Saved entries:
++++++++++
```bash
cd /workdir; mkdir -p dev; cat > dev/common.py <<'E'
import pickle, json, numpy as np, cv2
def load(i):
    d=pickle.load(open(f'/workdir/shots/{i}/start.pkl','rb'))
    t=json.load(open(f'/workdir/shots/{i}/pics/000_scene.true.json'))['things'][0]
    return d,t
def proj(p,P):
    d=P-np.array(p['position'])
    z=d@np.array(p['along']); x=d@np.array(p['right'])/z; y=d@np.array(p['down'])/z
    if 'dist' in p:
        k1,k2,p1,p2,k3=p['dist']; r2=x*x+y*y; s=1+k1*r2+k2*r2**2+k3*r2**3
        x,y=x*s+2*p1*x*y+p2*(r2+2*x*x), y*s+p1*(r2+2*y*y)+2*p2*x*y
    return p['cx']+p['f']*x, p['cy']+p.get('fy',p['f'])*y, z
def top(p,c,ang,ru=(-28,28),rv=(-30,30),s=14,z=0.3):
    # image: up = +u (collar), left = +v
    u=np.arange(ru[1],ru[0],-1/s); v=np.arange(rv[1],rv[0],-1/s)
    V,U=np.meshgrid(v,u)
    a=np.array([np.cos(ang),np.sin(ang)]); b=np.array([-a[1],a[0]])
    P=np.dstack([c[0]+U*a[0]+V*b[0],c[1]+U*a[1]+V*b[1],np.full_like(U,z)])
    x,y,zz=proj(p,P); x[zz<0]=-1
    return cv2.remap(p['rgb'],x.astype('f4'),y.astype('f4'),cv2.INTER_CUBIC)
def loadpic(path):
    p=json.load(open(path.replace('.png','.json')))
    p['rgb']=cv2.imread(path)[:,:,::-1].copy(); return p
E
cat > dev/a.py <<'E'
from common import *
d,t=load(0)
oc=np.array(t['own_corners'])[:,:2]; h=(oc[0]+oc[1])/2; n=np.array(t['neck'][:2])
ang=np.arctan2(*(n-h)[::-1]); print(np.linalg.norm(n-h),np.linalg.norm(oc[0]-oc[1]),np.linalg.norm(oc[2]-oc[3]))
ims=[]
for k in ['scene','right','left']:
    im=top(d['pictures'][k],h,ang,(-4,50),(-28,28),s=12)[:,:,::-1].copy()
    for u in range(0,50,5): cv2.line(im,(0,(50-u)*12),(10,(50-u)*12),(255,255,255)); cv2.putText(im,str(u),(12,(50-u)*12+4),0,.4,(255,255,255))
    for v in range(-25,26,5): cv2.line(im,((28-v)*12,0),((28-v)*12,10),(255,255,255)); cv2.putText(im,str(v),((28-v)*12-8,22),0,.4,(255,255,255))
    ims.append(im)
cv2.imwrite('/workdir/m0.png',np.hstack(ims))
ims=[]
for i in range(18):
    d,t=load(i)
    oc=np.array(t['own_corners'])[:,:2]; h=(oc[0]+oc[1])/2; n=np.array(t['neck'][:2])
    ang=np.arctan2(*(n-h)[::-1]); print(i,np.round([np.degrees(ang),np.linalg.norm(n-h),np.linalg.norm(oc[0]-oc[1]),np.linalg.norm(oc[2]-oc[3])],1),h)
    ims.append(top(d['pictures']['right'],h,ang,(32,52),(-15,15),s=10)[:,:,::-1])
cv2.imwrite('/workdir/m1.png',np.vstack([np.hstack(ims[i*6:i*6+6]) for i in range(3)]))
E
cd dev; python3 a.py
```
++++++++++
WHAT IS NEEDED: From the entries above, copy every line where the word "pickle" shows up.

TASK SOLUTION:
import pickle, json, numpy as np, cv2
    d=pickle.load(open(f'/workdir/shots/{i}/start.pkl','rb'))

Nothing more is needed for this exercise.